Reviewing what is already known

Before collecting data you situate your study in existing knowledge: relevant sociological theory and any secondary data such as Australian Bureau of Statistics figures or published research. This shows you are building on the discipline rather than starting from scratch, and it helps you form a clear aim or hypothesis.

Selecting and justifying a method

You then choose a method suited to your question, drawing on the research methods topic. A questionnaire suits gathering reliable data from many people; an interview or observation suits exploring meaning in depth. You must justify your choice against reliability, validity, representativeness and practicality, and design your sample, deciding who you will study and how you will select them. Examiners reward a clear, reasoned justification far more than a large sample.

Collecting and analysing data

Once you collect data you analyse it honestly. Quantitative data can be summarised in tables, percentages and simple charts to reveal patterns; qualitative data is analysed by identifying themes in what participants said.
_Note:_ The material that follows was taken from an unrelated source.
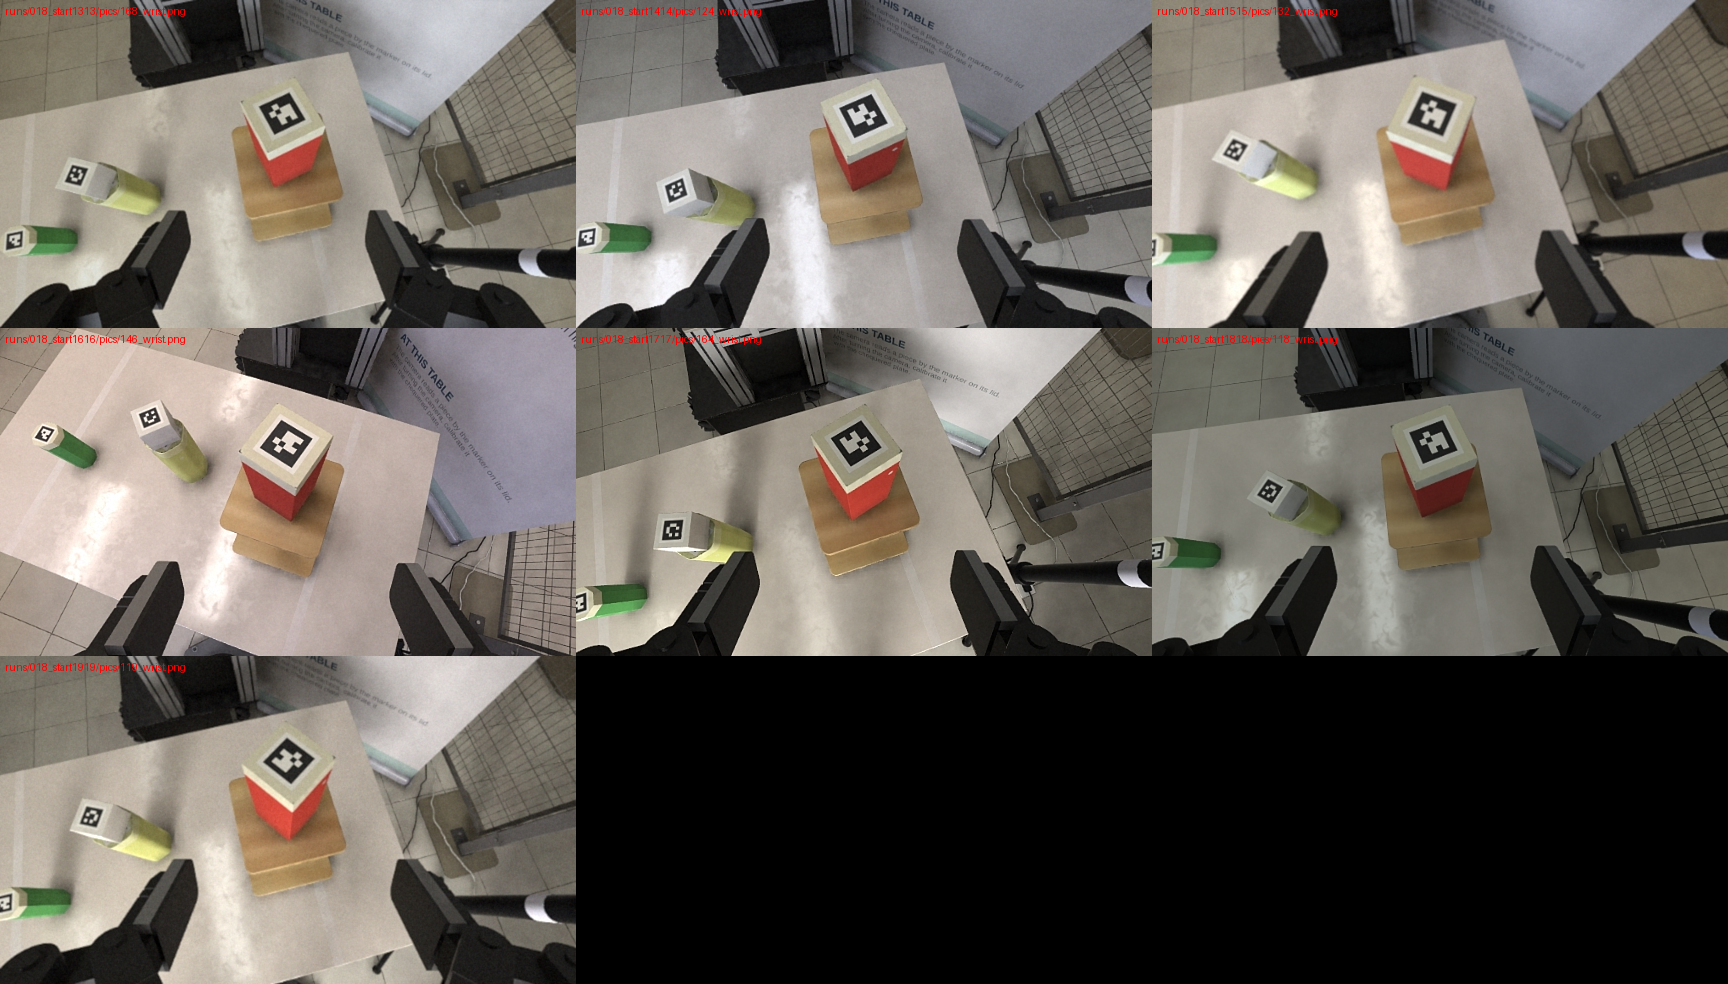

The aim is to answer your research question with evidence, noting patterns as well as anything that contradicts your hypothesis, since negative or surprising results are still valid sociological findings.

Linking findings to theory and evaluating

The strongest projects interpret findings through sociological perspectives, asking whether the results support a functionalist, conflict, feminist or interactionist reading. You finish by evaluating your own study: how reliable and valid was your method, how representative was your sample, what ethical issues arose, and how could the research be improved. This reflective evaluation demonstrates the inquiry skills Module 4 exists to assess.

The investigative project is where everything in the course comes together: the perspectives, the institutions you have studied and the research methods all feed into one piece of original, ethical, evidence based sociology that you design and carry out yourself.